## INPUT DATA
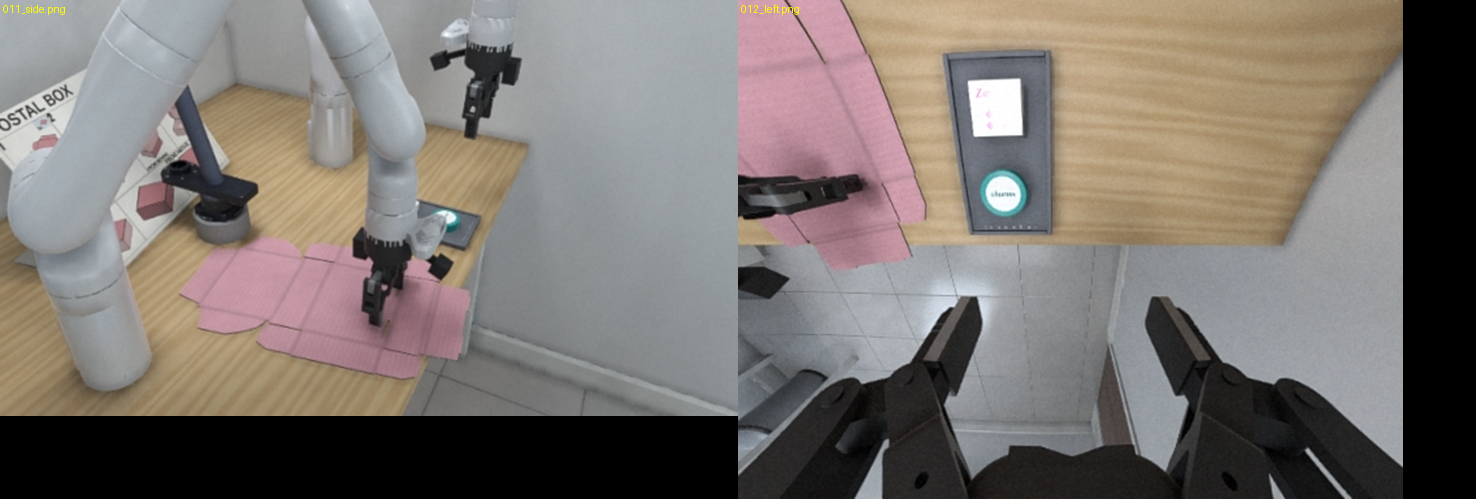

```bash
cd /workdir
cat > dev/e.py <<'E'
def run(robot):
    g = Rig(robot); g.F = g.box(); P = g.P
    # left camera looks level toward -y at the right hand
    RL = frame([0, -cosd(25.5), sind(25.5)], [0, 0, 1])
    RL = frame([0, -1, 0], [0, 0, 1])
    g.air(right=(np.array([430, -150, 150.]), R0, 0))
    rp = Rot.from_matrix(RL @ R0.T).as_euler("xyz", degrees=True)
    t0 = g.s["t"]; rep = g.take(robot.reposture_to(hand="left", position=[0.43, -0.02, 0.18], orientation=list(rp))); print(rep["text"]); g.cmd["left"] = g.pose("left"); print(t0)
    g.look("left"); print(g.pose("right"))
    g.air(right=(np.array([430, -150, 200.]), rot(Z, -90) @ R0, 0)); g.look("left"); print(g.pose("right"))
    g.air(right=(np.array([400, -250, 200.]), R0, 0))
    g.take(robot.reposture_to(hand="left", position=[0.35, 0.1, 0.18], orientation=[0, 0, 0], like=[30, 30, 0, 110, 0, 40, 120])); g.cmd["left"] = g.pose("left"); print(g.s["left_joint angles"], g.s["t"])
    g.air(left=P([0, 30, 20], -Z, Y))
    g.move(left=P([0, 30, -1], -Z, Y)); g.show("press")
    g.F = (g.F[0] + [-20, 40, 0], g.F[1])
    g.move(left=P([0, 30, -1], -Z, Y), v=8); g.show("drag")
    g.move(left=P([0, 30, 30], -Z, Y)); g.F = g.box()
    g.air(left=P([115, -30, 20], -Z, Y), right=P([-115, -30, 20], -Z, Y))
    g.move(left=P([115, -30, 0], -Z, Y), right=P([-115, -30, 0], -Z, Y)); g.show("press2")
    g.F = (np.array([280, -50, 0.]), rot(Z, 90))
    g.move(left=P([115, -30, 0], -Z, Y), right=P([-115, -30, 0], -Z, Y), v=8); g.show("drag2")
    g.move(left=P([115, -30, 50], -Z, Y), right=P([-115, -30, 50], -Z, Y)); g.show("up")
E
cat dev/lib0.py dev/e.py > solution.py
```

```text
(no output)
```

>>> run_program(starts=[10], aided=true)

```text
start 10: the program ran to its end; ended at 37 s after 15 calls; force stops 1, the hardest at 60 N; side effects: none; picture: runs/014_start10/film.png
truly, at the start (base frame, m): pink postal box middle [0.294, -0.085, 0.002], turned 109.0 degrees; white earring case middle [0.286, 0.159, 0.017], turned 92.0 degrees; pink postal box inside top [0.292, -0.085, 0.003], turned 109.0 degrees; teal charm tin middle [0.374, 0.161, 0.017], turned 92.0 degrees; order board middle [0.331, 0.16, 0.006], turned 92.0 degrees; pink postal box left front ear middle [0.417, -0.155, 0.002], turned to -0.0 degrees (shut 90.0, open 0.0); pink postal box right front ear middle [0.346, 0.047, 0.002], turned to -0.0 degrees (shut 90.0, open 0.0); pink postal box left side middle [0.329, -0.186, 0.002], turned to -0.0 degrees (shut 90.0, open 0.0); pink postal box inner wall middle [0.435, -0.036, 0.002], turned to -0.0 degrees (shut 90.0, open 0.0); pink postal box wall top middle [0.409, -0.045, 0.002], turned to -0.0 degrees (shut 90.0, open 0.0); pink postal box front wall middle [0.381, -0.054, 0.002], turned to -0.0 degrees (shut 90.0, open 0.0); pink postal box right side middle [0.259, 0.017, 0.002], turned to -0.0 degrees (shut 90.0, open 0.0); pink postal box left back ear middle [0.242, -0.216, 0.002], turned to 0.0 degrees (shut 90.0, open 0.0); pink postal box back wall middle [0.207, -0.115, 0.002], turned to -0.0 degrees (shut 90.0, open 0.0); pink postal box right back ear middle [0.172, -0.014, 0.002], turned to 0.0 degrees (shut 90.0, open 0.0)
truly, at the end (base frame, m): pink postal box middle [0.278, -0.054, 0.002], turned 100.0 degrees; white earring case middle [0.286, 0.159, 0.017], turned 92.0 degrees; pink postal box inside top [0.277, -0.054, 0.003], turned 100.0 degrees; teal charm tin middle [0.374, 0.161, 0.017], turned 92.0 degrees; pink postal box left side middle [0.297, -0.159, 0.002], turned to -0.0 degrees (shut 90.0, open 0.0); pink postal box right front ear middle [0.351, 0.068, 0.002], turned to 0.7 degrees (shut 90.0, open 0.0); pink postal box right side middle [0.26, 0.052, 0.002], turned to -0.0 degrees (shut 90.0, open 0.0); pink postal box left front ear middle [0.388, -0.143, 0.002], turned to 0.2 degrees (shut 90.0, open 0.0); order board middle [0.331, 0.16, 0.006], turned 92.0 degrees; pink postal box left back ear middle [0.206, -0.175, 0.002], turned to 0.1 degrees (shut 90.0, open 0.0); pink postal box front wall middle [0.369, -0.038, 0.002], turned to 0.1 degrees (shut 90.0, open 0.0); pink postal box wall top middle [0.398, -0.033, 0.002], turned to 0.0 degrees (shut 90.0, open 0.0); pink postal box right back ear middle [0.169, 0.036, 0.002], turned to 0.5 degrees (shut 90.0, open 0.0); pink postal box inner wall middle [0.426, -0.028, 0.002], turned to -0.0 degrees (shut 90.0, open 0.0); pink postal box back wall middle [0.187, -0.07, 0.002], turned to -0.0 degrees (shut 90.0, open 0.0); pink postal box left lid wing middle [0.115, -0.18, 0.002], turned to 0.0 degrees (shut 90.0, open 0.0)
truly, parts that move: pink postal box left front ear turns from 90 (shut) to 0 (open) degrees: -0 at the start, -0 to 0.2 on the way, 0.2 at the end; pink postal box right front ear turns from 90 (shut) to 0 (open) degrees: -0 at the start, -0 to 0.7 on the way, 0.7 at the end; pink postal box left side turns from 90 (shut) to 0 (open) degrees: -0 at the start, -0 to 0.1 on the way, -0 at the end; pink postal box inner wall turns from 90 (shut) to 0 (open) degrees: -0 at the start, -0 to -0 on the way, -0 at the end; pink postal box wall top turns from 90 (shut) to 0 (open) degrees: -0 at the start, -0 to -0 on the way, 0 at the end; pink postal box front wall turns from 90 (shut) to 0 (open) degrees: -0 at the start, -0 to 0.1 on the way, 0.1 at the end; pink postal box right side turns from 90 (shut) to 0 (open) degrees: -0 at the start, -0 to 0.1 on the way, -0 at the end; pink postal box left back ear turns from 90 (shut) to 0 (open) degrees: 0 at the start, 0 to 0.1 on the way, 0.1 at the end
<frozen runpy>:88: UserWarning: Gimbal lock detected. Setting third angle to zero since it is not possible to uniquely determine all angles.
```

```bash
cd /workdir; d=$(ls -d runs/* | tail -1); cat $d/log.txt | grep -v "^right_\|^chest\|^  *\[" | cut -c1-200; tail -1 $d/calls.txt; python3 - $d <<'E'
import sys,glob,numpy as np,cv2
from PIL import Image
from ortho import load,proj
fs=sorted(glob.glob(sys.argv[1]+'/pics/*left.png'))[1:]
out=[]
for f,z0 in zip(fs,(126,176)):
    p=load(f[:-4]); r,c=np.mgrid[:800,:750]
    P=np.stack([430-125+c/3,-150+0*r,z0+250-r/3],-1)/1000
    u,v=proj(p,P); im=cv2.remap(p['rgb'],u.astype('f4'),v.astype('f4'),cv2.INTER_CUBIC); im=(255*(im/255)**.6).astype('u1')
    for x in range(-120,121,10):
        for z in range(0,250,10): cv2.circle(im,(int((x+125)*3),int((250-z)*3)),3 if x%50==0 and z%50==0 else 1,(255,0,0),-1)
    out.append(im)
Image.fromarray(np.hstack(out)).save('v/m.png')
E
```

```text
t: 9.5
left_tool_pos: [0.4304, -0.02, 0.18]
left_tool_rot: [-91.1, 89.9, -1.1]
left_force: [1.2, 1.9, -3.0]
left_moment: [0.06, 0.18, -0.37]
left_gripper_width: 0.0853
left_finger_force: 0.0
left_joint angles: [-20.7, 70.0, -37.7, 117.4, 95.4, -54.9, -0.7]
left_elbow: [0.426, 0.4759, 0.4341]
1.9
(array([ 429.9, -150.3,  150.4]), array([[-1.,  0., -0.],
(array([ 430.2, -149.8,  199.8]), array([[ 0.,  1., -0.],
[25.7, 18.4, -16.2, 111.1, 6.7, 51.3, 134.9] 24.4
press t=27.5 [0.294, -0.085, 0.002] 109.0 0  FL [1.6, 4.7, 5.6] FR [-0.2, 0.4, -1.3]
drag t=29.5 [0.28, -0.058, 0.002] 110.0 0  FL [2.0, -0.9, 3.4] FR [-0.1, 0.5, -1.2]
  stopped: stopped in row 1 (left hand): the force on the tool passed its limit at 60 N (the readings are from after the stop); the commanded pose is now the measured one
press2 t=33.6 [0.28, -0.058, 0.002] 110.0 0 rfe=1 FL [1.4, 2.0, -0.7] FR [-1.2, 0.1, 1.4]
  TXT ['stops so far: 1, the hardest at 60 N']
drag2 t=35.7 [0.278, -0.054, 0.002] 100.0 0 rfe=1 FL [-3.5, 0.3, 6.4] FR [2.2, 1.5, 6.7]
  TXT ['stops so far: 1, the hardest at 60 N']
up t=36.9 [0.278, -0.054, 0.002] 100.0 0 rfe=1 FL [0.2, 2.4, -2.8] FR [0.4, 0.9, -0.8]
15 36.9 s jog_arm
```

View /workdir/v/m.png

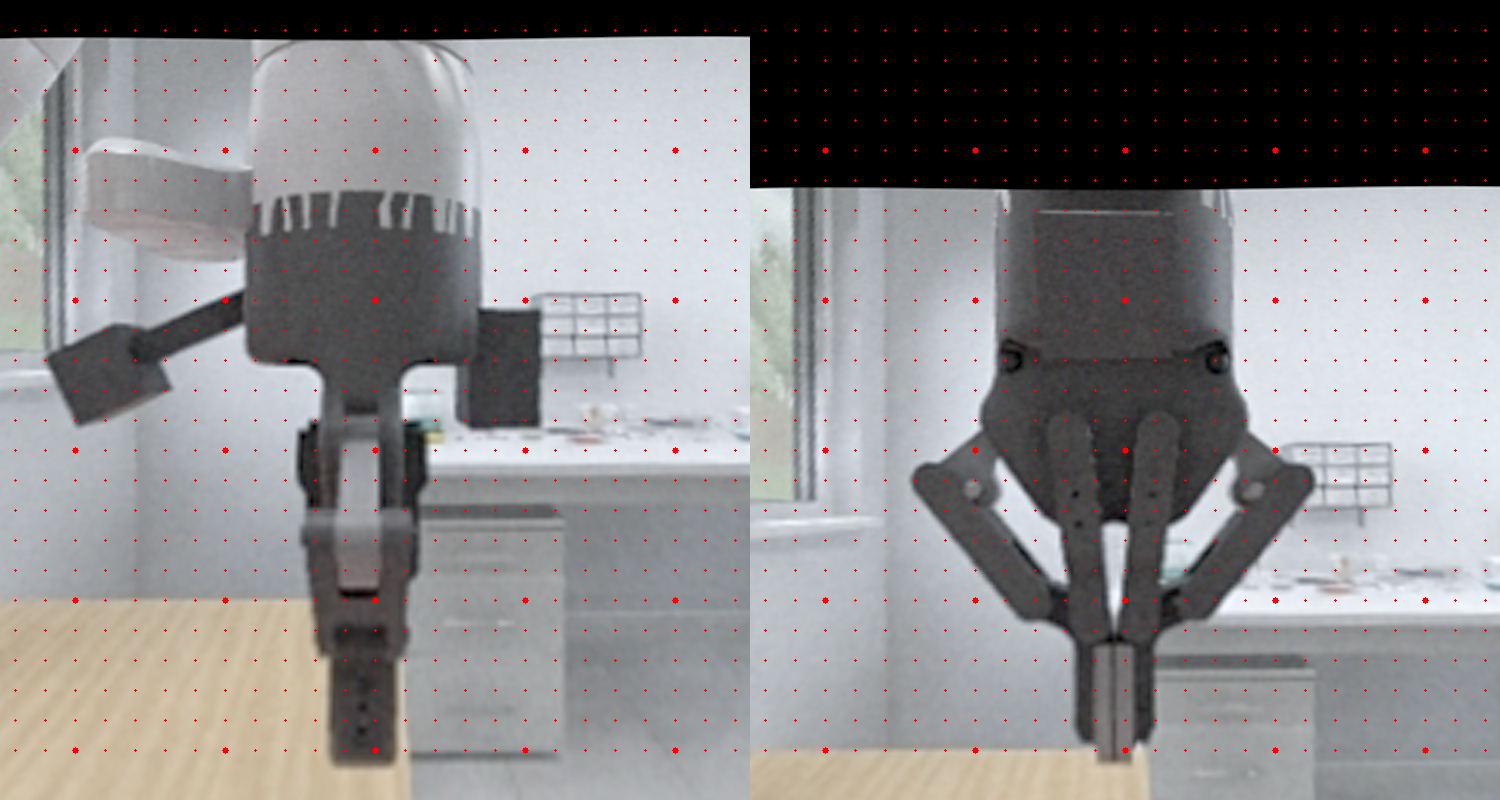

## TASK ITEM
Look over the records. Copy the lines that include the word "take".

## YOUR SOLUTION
    t0 = g.s["t"]; rep = g.take(robot.reposture_to(hand="left", position=[0.43, -0.02, 0.18], orientation=list(rp))); print(rep["text"]); g.cmd["left"] = g.pose("left"); print(t0)
    g.take(robot.reposture_to(hand="left", position=[0.35, 0.1, 0.18], orientation=[0, 0, 0], like=[30, 30, 0, 110, 0, 40, 120])); g.cmd["left"] = g.pose("left"); print(g.s["left_joint angles"], g.s["t"])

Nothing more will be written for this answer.